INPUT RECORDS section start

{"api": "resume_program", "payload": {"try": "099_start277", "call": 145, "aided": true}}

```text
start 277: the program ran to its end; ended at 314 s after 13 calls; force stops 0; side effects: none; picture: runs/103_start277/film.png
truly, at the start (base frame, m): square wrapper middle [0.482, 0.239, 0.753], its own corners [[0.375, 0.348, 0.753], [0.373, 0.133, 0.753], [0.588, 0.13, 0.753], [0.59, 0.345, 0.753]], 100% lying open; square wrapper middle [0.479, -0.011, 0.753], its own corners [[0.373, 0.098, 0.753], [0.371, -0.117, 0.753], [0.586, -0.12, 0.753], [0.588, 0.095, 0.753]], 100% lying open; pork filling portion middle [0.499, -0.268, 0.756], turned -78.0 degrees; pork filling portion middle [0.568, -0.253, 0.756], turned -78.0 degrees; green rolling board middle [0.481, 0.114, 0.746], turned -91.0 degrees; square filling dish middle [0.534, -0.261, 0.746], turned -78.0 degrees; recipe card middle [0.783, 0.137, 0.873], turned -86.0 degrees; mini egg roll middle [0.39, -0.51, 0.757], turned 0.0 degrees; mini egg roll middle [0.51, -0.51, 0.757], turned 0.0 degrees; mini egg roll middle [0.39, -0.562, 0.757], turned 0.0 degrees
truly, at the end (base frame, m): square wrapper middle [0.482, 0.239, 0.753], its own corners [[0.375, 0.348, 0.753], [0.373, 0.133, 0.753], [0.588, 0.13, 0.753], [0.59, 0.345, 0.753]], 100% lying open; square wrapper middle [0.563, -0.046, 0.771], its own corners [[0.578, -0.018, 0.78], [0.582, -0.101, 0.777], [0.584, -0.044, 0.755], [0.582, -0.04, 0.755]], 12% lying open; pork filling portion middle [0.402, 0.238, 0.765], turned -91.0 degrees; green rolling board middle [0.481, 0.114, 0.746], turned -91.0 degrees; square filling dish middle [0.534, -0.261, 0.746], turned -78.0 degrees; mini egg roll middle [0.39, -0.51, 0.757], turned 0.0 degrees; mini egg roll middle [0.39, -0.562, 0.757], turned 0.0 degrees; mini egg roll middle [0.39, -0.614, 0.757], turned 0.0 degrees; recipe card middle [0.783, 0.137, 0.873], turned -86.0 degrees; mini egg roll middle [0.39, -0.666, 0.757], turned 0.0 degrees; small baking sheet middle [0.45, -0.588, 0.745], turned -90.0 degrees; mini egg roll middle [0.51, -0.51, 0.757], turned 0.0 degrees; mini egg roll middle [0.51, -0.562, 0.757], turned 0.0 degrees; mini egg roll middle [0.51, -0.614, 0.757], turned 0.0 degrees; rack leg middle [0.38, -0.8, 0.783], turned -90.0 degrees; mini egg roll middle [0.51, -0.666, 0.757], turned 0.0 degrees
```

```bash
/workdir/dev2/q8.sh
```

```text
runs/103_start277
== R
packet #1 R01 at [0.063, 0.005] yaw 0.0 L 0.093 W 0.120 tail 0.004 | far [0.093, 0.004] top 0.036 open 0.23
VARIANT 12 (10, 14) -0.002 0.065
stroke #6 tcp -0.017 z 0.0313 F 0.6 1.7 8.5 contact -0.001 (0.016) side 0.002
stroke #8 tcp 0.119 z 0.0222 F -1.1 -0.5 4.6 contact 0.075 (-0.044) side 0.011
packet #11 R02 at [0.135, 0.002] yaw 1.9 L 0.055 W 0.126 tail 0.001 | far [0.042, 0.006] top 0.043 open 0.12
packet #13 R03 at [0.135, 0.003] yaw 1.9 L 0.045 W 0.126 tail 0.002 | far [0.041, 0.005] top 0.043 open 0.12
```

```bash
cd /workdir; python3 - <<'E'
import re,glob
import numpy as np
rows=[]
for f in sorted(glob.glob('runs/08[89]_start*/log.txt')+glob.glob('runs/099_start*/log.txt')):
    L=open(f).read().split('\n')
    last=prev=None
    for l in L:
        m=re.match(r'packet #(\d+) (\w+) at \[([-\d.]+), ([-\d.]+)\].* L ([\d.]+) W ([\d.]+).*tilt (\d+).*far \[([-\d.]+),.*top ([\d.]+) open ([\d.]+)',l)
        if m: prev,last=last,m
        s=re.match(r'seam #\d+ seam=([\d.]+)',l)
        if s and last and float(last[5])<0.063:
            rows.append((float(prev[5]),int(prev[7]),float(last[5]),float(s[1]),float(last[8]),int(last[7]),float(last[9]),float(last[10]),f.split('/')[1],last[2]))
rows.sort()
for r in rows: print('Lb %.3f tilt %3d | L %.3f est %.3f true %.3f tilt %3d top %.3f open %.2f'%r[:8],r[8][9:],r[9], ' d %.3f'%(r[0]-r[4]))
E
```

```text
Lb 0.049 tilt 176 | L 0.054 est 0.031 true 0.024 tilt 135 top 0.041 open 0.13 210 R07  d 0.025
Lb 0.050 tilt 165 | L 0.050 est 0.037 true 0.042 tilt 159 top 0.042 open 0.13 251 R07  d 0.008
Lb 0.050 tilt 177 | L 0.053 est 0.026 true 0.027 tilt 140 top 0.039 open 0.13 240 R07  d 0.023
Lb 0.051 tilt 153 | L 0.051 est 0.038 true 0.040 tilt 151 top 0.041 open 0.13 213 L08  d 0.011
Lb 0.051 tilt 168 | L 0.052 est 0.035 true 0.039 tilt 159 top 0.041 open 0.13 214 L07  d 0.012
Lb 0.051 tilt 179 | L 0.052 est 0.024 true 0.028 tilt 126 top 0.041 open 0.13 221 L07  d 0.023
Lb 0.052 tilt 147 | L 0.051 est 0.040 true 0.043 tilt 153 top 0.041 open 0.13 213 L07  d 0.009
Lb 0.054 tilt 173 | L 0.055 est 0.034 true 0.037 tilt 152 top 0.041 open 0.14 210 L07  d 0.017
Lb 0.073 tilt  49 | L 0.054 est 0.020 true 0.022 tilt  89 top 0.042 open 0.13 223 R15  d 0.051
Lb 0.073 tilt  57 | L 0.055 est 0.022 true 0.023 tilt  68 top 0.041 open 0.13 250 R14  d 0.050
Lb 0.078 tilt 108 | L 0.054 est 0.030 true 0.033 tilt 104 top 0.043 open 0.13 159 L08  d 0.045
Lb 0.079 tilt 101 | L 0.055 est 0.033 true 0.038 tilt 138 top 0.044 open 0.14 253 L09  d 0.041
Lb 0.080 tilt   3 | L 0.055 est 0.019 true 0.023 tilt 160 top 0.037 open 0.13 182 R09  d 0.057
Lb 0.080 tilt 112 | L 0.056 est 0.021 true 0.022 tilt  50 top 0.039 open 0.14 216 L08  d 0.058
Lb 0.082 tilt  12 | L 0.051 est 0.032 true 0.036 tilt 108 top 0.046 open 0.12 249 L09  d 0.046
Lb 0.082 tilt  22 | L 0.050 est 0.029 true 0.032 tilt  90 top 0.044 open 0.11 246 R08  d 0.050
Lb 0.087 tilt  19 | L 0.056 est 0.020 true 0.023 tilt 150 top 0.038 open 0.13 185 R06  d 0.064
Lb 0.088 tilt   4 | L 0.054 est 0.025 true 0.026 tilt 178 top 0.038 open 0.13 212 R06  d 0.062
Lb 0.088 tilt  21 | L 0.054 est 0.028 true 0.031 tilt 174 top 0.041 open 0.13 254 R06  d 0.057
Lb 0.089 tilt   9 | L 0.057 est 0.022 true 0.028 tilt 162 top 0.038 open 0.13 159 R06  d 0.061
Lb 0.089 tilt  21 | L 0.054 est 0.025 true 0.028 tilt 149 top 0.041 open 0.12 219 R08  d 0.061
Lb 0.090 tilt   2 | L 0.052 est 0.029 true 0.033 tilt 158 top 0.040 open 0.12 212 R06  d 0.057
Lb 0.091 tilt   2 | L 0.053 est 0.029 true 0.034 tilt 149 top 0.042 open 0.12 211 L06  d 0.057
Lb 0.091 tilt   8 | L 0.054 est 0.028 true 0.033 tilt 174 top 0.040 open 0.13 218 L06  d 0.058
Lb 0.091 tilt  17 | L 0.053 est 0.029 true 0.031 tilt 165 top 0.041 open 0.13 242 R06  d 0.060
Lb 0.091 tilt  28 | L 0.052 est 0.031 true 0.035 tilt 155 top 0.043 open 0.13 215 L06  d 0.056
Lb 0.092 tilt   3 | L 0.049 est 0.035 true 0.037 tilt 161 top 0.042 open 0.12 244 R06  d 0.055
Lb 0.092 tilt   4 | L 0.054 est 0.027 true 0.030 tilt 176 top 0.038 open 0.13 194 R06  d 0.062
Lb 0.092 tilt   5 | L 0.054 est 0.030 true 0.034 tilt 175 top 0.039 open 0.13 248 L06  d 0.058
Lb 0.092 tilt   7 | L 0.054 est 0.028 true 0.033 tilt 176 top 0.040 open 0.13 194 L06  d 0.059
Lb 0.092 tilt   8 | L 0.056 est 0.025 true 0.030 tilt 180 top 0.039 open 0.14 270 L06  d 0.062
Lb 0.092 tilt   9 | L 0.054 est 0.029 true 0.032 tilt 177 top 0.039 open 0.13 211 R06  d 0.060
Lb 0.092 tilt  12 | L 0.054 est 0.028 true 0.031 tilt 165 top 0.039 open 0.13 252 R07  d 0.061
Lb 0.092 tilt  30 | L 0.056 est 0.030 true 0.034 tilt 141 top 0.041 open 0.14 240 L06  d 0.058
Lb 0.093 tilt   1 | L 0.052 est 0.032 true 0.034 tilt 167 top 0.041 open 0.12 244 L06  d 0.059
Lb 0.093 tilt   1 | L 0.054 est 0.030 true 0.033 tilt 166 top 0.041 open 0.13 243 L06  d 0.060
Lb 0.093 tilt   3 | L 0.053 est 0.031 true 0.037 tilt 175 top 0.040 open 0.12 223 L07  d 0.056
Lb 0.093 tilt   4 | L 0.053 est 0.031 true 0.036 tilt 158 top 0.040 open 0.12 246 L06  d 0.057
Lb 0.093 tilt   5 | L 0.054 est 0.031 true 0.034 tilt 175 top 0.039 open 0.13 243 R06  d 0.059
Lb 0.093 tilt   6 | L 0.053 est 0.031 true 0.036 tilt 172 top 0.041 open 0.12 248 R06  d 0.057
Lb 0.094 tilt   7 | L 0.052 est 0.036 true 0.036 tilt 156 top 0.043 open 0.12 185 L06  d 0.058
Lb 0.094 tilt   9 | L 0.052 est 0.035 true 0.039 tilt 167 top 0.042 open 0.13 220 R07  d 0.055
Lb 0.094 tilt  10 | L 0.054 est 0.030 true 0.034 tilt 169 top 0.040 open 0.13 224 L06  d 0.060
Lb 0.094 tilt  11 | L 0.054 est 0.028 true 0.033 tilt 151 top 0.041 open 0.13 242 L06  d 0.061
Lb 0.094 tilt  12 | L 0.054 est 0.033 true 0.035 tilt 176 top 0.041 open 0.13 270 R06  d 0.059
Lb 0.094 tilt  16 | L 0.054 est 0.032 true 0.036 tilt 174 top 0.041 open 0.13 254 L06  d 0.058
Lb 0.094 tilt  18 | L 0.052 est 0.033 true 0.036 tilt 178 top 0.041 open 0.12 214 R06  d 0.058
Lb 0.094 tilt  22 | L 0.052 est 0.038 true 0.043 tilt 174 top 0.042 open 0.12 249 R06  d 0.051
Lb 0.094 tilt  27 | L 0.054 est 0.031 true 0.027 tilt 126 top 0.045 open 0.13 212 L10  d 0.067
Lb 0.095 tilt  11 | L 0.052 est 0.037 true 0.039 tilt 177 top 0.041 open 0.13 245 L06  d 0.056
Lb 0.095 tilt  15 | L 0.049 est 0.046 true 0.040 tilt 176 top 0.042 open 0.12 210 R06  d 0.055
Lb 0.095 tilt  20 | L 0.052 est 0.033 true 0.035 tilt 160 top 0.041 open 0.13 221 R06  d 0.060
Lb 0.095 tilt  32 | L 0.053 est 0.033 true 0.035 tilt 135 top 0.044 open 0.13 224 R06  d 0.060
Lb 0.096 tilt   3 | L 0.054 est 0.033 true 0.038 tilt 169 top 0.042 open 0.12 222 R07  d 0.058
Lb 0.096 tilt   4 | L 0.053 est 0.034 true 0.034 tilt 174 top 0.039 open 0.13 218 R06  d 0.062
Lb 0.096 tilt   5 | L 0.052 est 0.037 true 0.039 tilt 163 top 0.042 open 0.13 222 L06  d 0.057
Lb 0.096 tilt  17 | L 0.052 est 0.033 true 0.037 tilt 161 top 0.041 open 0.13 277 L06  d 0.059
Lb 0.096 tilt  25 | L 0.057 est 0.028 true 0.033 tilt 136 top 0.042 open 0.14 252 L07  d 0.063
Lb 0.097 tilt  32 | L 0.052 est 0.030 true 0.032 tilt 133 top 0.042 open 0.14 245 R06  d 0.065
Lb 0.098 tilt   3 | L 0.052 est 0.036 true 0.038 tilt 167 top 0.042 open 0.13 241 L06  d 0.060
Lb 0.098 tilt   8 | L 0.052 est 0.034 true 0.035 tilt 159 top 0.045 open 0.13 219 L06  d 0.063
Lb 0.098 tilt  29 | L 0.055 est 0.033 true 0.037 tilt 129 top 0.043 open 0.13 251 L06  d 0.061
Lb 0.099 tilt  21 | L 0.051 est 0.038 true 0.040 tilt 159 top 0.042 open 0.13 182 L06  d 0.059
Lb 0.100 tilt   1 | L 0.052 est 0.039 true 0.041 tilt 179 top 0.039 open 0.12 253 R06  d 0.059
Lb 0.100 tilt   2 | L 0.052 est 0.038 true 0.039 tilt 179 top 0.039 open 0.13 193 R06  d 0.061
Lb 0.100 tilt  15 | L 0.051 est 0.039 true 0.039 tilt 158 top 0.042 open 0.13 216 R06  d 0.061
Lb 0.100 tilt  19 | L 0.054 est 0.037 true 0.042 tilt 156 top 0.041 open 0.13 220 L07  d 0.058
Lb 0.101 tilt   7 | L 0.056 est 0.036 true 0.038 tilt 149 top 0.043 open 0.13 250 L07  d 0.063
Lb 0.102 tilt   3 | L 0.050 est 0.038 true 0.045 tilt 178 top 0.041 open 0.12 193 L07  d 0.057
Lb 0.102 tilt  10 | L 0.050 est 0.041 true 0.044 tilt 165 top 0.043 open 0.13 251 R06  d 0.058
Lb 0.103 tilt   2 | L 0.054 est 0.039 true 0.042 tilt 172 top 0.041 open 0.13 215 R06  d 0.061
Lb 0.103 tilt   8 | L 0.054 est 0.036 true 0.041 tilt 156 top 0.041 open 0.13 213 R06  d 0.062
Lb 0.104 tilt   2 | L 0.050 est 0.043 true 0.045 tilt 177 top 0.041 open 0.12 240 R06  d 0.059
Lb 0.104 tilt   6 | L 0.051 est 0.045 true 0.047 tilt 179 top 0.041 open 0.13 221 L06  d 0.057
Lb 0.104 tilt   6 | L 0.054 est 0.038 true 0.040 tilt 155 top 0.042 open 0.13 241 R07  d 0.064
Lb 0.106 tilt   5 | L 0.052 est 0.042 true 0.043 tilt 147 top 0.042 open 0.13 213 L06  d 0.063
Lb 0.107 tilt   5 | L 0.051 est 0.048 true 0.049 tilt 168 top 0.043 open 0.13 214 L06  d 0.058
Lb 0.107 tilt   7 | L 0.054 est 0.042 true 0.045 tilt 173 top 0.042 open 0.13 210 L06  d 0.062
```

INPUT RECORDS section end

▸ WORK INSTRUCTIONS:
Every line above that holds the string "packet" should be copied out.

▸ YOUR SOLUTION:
packet #1 R01 at [0.063, 0.005] yaw 0.0 L 0.093 W 0.120 tail 0.004 | far [0.093, 0.004] top 0.036 open 0.23
packet #11 R02 at [0.135, 0.002] yaw 1.9 L 0.055 W 0.126 tail 0.001 | far [0.042, 0.006] top 0.043 open 0.12
packet #13 R03 at [0.135, 0.003] yaw 1.9 L 0.045 W 0.126 tail 0.002 | far [0.041, 0.005] top 0.043 open 0.12
        m=re.match(r'packet #(\d+) (\w+) at \[([-\d.]+), ([-\d.]+)\].* L ([\d.]+) W ([\d.]+).*tilt (\d+).*far \[([-\d.]+),.*top ([\d.]+) open ([\d.]+)',l)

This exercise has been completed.